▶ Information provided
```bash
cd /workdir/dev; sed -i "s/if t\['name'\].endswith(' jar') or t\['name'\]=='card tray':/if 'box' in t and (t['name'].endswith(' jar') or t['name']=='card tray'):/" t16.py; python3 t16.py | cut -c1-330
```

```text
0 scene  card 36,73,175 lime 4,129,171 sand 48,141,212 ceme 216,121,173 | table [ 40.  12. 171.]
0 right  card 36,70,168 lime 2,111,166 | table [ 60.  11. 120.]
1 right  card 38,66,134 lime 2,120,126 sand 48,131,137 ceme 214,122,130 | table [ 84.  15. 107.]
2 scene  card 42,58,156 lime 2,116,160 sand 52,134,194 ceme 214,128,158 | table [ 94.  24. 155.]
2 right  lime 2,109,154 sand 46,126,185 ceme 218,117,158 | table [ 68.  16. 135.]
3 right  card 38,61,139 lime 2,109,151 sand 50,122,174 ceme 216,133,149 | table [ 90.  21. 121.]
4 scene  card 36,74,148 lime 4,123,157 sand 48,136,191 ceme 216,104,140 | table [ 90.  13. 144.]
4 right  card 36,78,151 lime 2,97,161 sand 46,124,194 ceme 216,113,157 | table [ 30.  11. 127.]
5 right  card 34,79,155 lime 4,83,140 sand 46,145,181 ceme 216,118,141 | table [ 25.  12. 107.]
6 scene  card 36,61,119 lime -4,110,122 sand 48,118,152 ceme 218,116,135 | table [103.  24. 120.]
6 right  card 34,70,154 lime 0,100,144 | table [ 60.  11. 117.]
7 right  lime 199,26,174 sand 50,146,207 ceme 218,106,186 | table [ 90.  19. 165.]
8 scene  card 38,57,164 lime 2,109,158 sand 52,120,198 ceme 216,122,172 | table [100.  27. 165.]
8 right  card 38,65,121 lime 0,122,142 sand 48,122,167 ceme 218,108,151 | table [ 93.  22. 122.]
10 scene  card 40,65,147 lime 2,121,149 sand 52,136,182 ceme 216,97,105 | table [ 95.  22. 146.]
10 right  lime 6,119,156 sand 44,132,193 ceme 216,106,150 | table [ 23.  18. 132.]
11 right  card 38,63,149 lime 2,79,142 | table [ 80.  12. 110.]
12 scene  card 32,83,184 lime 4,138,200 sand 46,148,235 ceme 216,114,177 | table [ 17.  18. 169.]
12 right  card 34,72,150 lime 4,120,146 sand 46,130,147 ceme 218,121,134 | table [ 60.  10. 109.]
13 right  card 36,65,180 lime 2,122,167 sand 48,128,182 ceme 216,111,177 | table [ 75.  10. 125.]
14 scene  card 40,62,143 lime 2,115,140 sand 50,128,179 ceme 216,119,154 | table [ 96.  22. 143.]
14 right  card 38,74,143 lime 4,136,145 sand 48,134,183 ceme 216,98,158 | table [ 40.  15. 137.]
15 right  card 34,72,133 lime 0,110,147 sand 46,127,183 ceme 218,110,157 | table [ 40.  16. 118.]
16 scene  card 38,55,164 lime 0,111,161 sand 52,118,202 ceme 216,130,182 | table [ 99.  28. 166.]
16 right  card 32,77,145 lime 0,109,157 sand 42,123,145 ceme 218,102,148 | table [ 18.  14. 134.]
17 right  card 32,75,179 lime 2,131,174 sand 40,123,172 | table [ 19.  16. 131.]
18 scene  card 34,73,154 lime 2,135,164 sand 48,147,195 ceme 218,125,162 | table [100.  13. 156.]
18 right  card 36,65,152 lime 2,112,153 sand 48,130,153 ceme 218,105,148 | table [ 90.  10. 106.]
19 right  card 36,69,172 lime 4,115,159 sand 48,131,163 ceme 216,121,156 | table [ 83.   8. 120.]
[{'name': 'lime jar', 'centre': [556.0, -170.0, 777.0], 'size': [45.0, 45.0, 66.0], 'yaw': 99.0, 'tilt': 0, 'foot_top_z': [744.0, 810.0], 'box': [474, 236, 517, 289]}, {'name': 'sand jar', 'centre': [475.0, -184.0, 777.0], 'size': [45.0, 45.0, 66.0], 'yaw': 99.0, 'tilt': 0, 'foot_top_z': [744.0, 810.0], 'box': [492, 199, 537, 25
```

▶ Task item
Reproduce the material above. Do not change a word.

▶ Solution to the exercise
```bash
cd /workdir/dev; sed -i "s/if t\['name'\].endswith(' jar') or t\['name'\]=='card tray':/if 'box' in t and (t['name'].endswith(' jar') or t['name']=='card tray'):/" t16.py; python3 t16.py | cut -c1-330
```

```text
0 scene  card 36,73,175 lime 4,129,171 sand 48,141,212 ceme 216,121,173 | table [ 40.  12. 171.]
0 right  card 36,70,168 lime 2,111,166 | table [ 60.  11. 120.]
1 right  card 38,66,134 lime 2,120,126 sand 48,131,137 ceme 214,122,130 | table [ 84.  15. 107.]
2 scene  card 42,58,156 lime 2,116,160 sand 52,134,194 ceme 214,128,158 | table [ 94.  24. 155.]
2 right  lime 2,109,154 sand 46,126,185 ceme 218,117,158 | table [ 68.  16. 135.]
3 right  card 38,61,139 lime 2,109,151 sand 50,122,174 ceme 216,133,149 | table [ 90.  21. 121.]
4 scene  card 36,74,148 lime 4,123,157 sand 48,136,191 ceme 216,104,140 | table [ 90.  13. 144.]
4 right  card 36,78,151 lime 2,97,161 sand 46,124,194 ceme 216,113,157 | table [ 30.  11. 127.]
5 right  card 34,79,155 lime 4,83,140 sand 46,145,181 ceme 216,118,141 | table [ 25.  12. 107.]
6 scene  card 36,61,119 lime -4,110,122 sand 48,118,152 ceme 218,116,135 | table [103.  24. 120.]
6 right  card 34,70,154 lime 0,100,144 | table [ 60.  11. 117.]
7 right  lime 199,26,174 sand 50,146,207 ceme 218,106,186 | table [ 90.  19. 165.]
8 scene  card 38,57,164 lime 2,109,158 sand 52,120,198 ceme 216,122,172 | table [100.  27. 165.]
8 right  card 38,65,121 lime 0,122,142 sand 48,122,167 ceme 218,108,151 | table [ 93.  22. 122.]
10 scene  card 40,65,147 lime 2,121,149 sand 52,136,182 ceme 216,97,105 | table [ 95.  22. 146.]
10 right  lime 6,119,156 sand 44,132,193 ceme 216,106,150 | table [ 23.  18. 132.]
11 right  card 38,63,149 lime 2,79,142 | table [ 80.  12. 110.]
12 scene  card 32,83,184 lime 4,138,200 sand 46,148,235 ceme 216,114,177 | table [ 17.  18. 169.]
12 right  card 34,72,150 lime 4,120,146 sand 46,130,147 ceme 218,121,134 | table [ 60.  10. 109.]
13 right  card 36,65,180 lime 2,122,167 sand 48,128,182 ceme 216,111,177 | table [ 75.  10. 125.]
14 scene  card 40,62,143 lime 2,115,140 sand 50,128,179 ceme 216,119,154 | table [ 96.  22. 143.]
14 right  card 38,74,143 lime 4,136,145 sand 48,134,183 ceme 216,98,158 | table [ 40.  15. 137.]
15 right  card 34,72,133 lime 0,110,147 sand 46,127,183 ceme 218,110,157 | table [ 40.  16. 118.]
16 scene  card 38,55,164 lime 0,111,161 sand 52,118,202 ceme 216,130,182 | table [ 99.  28. 166.]
16 right  card 32,77,145 lime 0,109,157 sand 42,123,145 ceme 218,102,148 | table [ 18.  14. 134.]
17 right  card 32,75,179 lime 2,131,174 sand 40,123,172 | table [ 19.  16. 131.]
18 scene  card 34,73,154 lime 2,135,164 sand 48,147,195 ceme 218,125,162 | table [100.  13. 156.]
18 right  card 36,65,152 lime 2,112,153 sand 48,130,153 ceme 218,105,148 | table [ 90.  10. 106.]
19 right  card 36,69,172 lime 4,115,159 sand 48,131,163 ceme 216,121,156 | table [ 83.   8. 120.]
[{'name': 'lime jar', 'centre': [556.0, -170.0, 777.0], 'size': [45.0, 45.0, 66.0], 'yaw': 99.0, 'tilt': 0, 'foot_top_z': [744.0, 810.0], 'box': [474, 236, 517, 289]}, {'name': 'sand jar', 'centre': [475.0, -184.0, 777.0], 'size': [45.0, 45.0, 66.0], 'yaw': 99.0, 'tilt': 0, 'foot_top_z': [744.0, 810.0], 'box': [492, 199, 537, 25
```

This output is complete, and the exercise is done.